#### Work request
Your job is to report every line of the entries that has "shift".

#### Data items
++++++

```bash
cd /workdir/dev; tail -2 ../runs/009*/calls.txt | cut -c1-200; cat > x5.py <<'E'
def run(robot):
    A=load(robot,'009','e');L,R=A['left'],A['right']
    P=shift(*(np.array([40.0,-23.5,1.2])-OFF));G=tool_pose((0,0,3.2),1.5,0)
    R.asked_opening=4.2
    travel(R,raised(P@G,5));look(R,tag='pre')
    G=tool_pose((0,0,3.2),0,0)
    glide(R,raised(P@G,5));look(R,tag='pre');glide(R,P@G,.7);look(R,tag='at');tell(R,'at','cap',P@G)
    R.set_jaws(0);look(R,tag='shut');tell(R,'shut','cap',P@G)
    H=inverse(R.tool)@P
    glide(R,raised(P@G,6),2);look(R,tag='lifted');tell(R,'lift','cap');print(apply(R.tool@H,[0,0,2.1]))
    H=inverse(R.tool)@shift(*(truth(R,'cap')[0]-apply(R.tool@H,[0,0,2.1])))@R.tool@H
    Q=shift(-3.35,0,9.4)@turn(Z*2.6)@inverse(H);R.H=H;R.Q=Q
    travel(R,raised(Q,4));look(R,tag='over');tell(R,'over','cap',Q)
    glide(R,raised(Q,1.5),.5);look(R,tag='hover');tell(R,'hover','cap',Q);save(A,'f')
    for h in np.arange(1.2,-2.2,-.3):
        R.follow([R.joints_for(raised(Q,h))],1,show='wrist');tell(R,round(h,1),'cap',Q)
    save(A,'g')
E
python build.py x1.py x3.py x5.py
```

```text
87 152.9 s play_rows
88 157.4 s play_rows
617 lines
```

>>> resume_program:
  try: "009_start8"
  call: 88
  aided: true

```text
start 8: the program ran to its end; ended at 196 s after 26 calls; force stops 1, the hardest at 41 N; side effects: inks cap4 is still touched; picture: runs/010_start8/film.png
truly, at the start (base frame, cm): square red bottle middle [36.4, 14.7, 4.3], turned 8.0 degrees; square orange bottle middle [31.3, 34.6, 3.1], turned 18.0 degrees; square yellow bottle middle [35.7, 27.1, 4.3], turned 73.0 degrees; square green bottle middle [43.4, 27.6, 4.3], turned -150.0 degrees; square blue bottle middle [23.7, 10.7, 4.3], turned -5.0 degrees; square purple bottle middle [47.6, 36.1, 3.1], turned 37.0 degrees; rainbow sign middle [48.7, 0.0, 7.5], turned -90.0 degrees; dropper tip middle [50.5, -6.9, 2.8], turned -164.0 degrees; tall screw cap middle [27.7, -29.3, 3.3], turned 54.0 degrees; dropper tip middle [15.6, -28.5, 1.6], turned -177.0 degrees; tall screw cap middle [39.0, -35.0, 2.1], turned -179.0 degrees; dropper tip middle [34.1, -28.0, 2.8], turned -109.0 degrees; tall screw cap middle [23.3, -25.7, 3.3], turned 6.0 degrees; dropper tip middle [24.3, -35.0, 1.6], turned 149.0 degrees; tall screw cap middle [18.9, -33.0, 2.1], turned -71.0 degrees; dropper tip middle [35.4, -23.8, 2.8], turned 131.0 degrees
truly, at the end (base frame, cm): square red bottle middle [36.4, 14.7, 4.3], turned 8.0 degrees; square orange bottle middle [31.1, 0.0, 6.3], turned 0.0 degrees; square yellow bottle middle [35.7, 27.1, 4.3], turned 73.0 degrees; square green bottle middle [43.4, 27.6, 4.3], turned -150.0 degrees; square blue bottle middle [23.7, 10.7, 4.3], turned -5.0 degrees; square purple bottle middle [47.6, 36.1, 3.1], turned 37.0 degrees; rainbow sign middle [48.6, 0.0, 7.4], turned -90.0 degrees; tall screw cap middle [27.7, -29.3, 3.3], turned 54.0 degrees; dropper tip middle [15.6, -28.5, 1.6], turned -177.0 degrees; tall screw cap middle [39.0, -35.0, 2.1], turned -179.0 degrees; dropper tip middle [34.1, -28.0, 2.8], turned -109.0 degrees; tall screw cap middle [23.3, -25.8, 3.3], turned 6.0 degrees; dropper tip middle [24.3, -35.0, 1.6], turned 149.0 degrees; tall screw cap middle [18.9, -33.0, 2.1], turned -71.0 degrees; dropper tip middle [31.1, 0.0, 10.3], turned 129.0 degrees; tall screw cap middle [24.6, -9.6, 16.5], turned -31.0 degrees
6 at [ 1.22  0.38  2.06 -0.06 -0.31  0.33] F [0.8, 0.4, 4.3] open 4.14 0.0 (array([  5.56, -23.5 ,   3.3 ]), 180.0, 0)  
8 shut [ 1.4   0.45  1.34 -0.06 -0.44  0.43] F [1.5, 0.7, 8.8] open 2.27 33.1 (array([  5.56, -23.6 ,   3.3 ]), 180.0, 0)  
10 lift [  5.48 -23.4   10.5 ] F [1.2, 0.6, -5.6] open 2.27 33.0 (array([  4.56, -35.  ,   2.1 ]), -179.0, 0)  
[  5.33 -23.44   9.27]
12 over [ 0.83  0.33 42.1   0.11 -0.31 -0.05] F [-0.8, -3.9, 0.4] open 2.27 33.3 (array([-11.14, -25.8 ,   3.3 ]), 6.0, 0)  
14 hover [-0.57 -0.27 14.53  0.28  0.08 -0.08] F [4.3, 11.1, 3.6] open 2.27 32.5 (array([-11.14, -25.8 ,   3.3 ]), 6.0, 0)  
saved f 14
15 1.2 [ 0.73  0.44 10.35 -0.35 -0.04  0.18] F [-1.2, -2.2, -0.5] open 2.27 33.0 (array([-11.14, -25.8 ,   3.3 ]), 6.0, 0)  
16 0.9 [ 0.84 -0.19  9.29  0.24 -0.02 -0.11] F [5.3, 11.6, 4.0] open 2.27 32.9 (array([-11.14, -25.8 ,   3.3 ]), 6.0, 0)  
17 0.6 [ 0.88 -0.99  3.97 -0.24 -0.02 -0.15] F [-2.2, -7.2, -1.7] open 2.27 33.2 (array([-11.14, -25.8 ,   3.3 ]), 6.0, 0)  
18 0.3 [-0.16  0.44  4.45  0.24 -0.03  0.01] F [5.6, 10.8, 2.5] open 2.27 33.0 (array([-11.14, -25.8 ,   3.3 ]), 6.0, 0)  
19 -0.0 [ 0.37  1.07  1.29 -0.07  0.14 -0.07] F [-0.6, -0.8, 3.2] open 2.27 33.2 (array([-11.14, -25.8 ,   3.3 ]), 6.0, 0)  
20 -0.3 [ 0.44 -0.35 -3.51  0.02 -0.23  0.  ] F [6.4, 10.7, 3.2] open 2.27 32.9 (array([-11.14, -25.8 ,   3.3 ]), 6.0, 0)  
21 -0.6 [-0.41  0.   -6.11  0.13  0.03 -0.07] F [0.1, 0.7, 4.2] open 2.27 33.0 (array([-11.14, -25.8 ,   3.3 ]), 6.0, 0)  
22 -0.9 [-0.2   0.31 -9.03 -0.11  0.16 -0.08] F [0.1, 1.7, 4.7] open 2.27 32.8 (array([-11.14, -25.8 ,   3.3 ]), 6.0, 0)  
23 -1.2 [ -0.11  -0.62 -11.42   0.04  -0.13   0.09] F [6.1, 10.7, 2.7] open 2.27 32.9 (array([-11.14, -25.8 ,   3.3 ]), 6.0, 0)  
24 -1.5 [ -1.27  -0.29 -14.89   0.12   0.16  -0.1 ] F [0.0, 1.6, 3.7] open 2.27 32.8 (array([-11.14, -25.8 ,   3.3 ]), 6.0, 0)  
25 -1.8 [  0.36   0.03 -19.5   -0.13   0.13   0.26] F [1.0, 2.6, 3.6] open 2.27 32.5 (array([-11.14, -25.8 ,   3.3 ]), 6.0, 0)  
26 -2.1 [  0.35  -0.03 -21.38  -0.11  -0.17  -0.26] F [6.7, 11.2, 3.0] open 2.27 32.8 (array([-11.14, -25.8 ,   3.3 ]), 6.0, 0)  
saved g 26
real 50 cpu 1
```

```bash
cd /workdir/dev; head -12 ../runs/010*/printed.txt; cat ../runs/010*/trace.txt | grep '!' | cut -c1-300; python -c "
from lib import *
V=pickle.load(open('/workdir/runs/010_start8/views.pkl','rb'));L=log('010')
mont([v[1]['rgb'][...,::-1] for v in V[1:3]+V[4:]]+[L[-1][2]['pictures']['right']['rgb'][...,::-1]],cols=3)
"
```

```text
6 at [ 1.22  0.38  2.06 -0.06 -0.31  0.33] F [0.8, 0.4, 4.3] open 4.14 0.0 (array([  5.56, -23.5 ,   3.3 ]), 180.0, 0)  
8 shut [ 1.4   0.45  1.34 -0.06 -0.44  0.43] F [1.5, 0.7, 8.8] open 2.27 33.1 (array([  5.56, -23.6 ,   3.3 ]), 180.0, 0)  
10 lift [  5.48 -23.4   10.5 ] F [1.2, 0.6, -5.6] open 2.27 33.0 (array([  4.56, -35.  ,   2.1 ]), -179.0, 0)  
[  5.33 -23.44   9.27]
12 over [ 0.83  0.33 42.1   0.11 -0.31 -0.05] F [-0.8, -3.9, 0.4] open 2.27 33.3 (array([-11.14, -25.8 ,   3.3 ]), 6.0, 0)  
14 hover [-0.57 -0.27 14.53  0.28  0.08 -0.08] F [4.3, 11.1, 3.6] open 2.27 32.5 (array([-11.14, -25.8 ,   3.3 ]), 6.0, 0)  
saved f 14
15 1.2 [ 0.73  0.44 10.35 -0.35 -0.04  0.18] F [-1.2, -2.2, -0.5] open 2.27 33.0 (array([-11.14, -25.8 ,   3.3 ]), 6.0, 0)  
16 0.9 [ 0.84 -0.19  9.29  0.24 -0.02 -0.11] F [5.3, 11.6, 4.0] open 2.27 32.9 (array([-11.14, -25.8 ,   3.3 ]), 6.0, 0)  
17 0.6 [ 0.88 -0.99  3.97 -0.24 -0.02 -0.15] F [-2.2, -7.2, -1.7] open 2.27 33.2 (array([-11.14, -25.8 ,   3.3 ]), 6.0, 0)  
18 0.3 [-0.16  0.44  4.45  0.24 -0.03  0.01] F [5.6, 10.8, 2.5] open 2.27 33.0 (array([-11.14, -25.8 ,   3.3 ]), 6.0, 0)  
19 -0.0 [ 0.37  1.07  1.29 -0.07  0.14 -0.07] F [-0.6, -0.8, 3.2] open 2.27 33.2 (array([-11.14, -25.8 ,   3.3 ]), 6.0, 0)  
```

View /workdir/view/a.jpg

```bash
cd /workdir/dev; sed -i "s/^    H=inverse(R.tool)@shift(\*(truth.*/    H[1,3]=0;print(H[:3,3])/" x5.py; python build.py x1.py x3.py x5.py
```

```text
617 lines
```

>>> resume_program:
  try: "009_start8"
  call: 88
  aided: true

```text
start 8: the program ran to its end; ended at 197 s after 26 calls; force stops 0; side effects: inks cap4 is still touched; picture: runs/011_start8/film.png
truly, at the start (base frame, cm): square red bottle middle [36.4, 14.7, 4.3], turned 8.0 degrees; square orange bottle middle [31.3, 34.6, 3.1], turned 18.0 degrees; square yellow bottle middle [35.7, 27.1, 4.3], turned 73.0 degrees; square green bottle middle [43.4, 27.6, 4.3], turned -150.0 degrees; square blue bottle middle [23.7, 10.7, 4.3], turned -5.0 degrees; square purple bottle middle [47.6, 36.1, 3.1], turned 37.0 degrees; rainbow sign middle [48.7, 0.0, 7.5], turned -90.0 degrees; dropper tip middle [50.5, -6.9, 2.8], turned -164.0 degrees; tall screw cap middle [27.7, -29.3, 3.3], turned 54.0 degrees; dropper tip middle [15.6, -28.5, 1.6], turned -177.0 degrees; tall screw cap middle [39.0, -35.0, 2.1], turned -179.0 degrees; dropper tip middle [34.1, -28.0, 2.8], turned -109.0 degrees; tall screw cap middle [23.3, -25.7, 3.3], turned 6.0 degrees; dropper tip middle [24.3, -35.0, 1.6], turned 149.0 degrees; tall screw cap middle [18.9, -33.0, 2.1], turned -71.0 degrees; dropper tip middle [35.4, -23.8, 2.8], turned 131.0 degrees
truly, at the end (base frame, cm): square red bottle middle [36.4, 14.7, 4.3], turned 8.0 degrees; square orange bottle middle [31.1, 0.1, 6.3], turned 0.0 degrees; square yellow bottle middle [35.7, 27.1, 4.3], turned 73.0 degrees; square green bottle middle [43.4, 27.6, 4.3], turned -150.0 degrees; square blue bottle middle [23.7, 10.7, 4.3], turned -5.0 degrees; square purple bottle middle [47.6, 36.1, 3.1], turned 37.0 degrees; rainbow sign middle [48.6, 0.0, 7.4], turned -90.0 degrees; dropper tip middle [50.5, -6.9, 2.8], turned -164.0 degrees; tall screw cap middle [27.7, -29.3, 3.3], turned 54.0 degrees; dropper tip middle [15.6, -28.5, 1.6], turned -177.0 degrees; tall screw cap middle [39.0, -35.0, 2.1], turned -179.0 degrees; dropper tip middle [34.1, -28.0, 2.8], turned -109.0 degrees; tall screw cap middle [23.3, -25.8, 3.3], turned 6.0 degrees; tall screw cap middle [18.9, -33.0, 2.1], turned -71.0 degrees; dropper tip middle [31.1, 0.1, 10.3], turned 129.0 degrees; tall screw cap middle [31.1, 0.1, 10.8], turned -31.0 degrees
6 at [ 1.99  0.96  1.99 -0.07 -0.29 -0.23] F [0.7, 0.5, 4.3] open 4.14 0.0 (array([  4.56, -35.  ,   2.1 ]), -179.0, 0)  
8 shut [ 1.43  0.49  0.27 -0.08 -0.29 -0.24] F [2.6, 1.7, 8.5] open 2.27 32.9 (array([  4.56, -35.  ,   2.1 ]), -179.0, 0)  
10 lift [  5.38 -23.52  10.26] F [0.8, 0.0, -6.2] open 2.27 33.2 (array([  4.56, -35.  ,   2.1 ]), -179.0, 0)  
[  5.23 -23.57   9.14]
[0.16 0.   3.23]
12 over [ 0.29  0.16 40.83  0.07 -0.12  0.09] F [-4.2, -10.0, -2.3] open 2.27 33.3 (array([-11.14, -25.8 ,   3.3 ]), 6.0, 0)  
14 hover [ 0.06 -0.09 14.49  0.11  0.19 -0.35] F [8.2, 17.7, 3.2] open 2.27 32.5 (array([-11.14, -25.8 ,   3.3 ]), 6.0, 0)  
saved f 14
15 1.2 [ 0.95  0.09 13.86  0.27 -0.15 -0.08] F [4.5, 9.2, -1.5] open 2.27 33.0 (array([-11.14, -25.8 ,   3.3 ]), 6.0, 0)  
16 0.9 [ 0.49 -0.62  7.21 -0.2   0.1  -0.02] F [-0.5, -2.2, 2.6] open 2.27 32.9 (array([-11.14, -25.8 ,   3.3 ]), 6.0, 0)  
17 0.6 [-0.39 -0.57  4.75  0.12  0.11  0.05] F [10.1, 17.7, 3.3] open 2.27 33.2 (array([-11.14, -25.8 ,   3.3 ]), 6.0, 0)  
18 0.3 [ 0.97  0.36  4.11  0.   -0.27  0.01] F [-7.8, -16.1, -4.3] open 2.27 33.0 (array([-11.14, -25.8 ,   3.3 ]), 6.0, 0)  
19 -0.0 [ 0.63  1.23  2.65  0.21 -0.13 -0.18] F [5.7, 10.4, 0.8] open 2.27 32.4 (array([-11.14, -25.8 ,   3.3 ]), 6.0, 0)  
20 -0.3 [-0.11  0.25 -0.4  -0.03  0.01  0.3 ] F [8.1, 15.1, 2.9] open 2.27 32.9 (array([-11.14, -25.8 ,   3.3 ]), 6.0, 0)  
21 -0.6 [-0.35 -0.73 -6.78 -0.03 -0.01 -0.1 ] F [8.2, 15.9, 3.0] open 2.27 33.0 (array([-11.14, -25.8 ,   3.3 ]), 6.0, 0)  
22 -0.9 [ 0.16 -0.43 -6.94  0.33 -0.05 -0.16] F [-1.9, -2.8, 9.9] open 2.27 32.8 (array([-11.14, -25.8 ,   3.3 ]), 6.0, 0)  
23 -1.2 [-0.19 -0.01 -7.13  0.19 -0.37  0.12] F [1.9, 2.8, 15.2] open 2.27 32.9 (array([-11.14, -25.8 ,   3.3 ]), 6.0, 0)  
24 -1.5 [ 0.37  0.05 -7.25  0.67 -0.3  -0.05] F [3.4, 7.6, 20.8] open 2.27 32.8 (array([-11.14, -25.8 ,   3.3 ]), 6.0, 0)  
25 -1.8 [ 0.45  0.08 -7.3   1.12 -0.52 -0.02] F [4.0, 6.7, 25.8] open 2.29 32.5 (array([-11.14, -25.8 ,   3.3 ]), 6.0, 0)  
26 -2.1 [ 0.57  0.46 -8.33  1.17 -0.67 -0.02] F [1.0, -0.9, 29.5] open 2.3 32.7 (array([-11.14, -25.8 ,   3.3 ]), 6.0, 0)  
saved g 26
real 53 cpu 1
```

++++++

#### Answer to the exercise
    P=shift(*(np.array([40.0,-23.5,1.2])-OFF));G=tool_pose((0,0,3.2),1.5,0)
    H=inverse(R.tool)@shift(*(truth(R,'cap')[0]-apply(R.tool@H,[0,0,2.1])))@R.tool@H
    Q=shift(-3.35,0,9.4)@turn(Z*2.6)@inverse(H);R.H=H;R.Q=Q
cd /workdir/dev; sed -i "s/^    H=inverse(R.tool)@shift(\*(truth.*/    H[1,3]=0;print(H[:3,3])/" x5.py; python build.py x1.py x3.py x5.py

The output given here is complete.